Love Nature celebrates International Orangutan Day today with its original three-parter Becoming Orangutan, on the brand’s global platforms now – it is a must-see. We travel to the Borneo Orangutan Survival Foundation along the Rangan River where rescuers gather abandoned and displaced newborns and teach them the ways of being orang before returning them to the wild. It’s an exacting process that in one male’s case took 13 years. Jungle School has three blocs of learners – nursery, junior and senior squads – and daily personalized lessons. They are schooled in building tree tops nests, using tools, foraging for food, cracking open coconuts, learning to avoid Borneo’s many venomous snakes and swinging across forest canopies where they will spend 90% of their lives, among other life-saving skills their mothers would have taught them over eight years. All are regularly monitored for health and the staff knows well how to deal with traumatised anxious babies after horrific starts in life. On “graduation”, the orangs are sent to Pre Release Island to prove they can fend for themselves and are then choppered back into the wild. This doc is optimistic, charming, and packed with information but let’s face it, the main draw is watching these little critters, so genetically close to us with those big eyes and playful, intelligent spirits up close. I watched with an ear-to-ear smile, knowing they are being protected and witnessing the marvel of them. Love Nature Gives Back has teamed up with the Borneo Orangutan Survival Foundation to raise awareness for orangutan conservation against modern threats. https://www.lovenaturegivesback.com Love Nature is available on Prime Video and Apple TV+
Amazon Freevee‘s new comedy series Sprung concerns jailbirds suddenly released due to the pandemic, who quickly abandon their plans to do good in the free world.
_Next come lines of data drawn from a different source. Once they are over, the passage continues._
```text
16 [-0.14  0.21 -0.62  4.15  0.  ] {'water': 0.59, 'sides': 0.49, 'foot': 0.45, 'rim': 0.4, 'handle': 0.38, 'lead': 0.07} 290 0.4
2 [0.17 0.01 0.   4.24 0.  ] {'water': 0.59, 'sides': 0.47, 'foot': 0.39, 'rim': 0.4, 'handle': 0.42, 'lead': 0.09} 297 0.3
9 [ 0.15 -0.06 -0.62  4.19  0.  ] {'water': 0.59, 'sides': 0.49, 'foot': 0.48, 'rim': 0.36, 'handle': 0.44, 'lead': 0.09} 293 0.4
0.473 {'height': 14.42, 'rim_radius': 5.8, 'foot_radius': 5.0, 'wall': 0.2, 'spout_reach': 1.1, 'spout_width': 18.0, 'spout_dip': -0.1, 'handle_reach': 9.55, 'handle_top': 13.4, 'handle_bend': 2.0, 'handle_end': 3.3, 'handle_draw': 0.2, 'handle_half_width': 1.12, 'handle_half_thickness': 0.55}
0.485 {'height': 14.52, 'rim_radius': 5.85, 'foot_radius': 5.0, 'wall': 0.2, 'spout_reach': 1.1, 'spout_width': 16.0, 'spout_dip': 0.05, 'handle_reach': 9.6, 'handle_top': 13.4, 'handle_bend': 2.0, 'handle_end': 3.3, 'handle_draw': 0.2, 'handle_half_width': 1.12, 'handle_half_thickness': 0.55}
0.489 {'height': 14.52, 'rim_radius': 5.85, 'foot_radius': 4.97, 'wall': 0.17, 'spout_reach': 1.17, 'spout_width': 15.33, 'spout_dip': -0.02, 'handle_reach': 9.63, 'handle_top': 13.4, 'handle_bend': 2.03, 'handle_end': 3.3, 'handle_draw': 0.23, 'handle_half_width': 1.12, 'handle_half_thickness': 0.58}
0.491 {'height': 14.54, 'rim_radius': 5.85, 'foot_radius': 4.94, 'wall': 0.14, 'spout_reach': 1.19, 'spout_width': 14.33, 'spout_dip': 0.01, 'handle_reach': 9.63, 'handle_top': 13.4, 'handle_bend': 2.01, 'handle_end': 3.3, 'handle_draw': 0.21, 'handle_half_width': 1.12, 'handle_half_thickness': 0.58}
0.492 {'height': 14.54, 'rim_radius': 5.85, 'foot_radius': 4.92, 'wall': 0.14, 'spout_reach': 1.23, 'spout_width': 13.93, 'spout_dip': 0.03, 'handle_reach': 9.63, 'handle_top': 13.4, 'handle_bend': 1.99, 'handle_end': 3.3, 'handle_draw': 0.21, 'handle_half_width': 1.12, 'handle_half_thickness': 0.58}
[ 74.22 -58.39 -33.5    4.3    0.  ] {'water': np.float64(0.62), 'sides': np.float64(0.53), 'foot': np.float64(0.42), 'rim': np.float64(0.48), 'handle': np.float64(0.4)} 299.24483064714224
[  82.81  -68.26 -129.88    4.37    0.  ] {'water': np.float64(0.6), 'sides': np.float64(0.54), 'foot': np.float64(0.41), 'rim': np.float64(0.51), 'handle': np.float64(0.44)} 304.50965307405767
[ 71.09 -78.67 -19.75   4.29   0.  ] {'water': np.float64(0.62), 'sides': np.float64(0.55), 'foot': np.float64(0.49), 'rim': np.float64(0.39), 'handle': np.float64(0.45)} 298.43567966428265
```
Greg Garcia’s nine-parter stars Garret Dillahunt as Jack, Martha Plimpton as Barb, Phillip Garcia, Shakira Barrera, James Earl, and Clare Gillies. They’re released with clothes and $40 to wander aimlessly wondering what the heck to do now. One fella offers a place to stay for a few days in return for $40 so off to his mother’s (Plimpton) where she quickly cooks up a criminal scheme to rob the local black market toilet paper mogul of his paper and money by any means necessary, which leads to constant stacked little criminal deeds to get to the TP and $. Plimpton – an actor who can do it all (Mass) – is an old-fashioned shrew who browbeats them to commit to a criminal life as her own personal gang. Learn to pick a lock, plot a successful heist, steal from a vending machine and you name it. This is as low-brow as it gets. Series guest stars include Kate Walsh, Fred Grandy, Steven Ogg, Susan Ruttan, and David Wells.